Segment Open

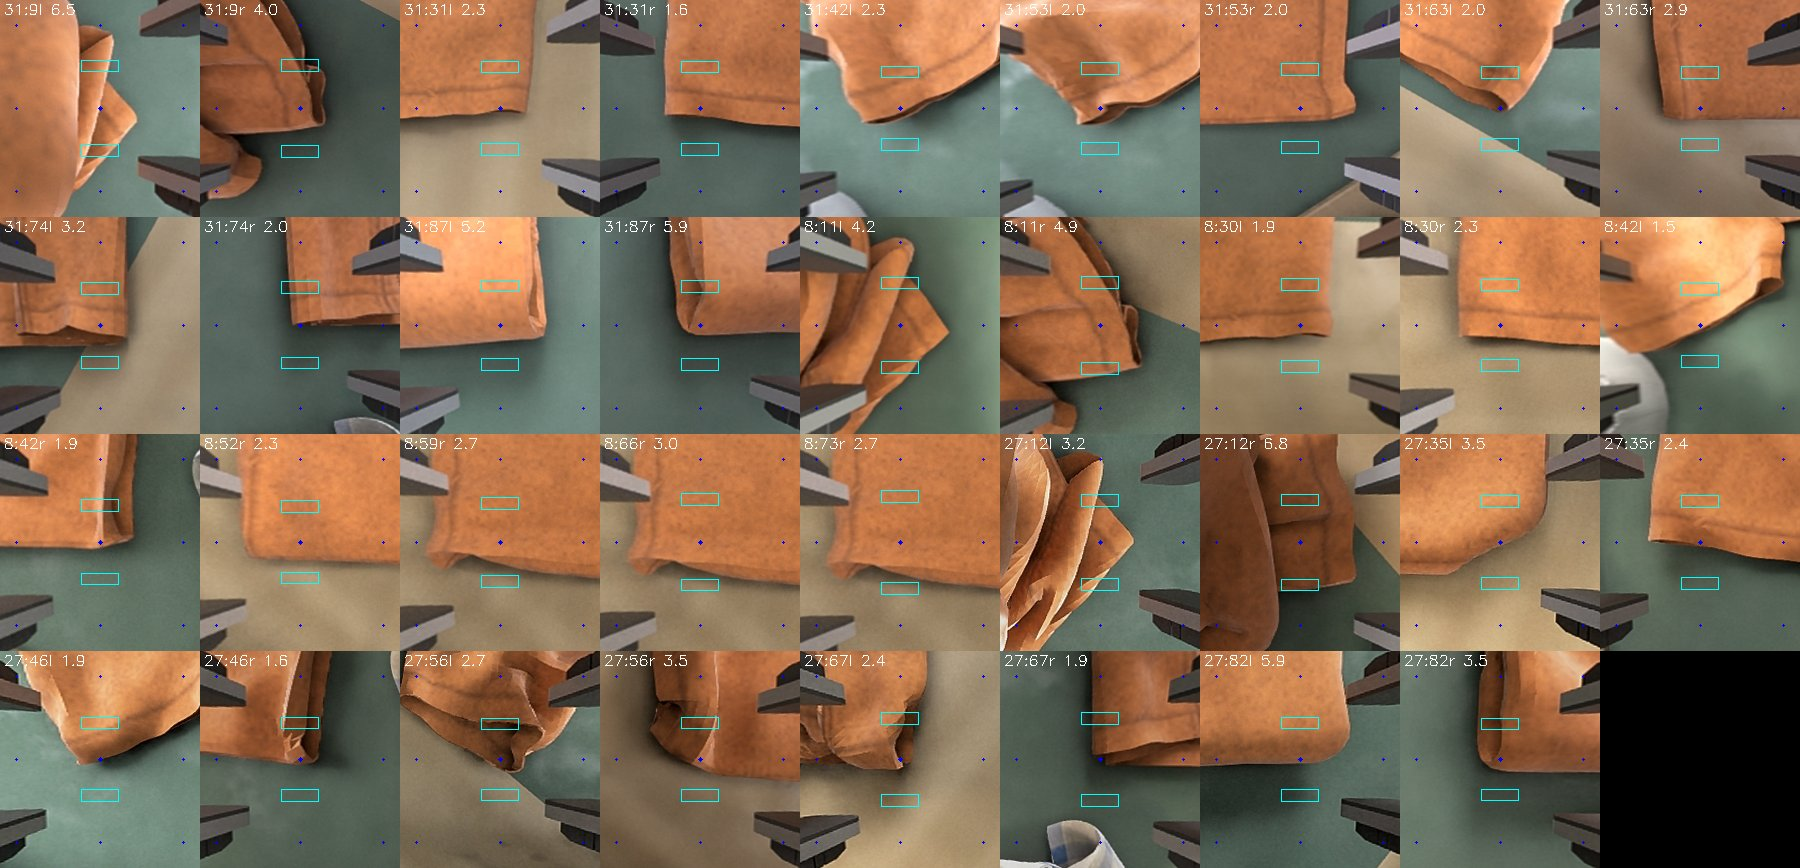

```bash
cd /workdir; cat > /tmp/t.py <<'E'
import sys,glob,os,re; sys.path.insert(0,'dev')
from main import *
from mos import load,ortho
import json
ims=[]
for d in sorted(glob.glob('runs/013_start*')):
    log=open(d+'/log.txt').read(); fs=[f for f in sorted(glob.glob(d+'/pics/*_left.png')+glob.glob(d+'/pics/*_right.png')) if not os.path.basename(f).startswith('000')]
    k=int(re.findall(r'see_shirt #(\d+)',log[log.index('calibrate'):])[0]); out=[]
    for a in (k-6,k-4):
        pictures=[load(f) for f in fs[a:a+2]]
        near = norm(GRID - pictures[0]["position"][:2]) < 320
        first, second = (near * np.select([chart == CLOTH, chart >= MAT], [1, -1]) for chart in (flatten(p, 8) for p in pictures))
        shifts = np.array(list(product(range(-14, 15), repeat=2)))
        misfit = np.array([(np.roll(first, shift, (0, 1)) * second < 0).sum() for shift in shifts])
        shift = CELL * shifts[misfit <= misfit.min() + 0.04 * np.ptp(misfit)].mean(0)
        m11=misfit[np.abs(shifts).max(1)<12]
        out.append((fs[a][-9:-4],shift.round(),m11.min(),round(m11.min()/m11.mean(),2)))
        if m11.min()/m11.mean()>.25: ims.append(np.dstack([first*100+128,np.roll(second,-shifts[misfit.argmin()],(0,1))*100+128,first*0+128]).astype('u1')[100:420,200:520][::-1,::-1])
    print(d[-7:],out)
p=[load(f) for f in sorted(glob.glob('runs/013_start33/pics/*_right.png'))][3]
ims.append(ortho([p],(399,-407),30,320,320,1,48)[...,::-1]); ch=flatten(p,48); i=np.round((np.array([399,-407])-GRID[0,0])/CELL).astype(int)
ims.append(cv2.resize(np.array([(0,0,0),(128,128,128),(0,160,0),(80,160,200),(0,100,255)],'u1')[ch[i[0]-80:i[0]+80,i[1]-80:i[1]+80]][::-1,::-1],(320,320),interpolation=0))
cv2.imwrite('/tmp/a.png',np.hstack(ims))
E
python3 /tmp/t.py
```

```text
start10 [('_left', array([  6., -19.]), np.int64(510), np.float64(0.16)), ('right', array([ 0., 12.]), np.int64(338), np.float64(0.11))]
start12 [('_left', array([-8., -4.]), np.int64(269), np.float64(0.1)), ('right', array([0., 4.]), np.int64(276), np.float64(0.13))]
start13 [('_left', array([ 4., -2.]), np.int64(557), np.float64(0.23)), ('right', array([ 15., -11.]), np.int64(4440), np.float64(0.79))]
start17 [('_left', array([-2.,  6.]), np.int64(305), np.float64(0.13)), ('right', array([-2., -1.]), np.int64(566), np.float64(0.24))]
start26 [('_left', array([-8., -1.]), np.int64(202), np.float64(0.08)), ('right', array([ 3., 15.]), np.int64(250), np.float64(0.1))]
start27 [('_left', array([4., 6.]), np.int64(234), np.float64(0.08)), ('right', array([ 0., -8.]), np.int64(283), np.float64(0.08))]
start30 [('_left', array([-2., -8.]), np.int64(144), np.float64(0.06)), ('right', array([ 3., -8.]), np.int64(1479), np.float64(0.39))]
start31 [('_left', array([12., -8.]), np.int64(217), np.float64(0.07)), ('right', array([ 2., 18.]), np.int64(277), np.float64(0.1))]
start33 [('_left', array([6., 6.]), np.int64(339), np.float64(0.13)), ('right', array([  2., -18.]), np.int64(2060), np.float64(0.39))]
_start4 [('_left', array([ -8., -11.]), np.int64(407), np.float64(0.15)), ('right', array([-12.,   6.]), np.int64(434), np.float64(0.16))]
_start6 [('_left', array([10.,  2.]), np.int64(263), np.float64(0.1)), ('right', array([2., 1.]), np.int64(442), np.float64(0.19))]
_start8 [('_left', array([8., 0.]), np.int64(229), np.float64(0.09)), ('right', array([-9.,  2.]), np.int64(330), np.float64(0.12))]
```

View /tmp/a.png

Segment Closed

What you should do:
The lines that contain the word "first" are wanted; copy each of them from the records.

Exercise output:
        first, second = (near * np.select([chart == CLOTH, chart >= MAT], [1, -1]) for chart in (flatten(p, 8) for p in pictures))
        misfit = np.array([(np.roll(first, shift, (0, 1)) * second < 0).sum() for shift in shifts])
        if m11.min()/m11.mean()>.25: ims.append(np.dstack([first*100+128,np.roll(second,-shifts[misfit.argmin()],(0,1))*100+128,first*0+128]).astype('u1')[100:420,200:520][::-1,::-1])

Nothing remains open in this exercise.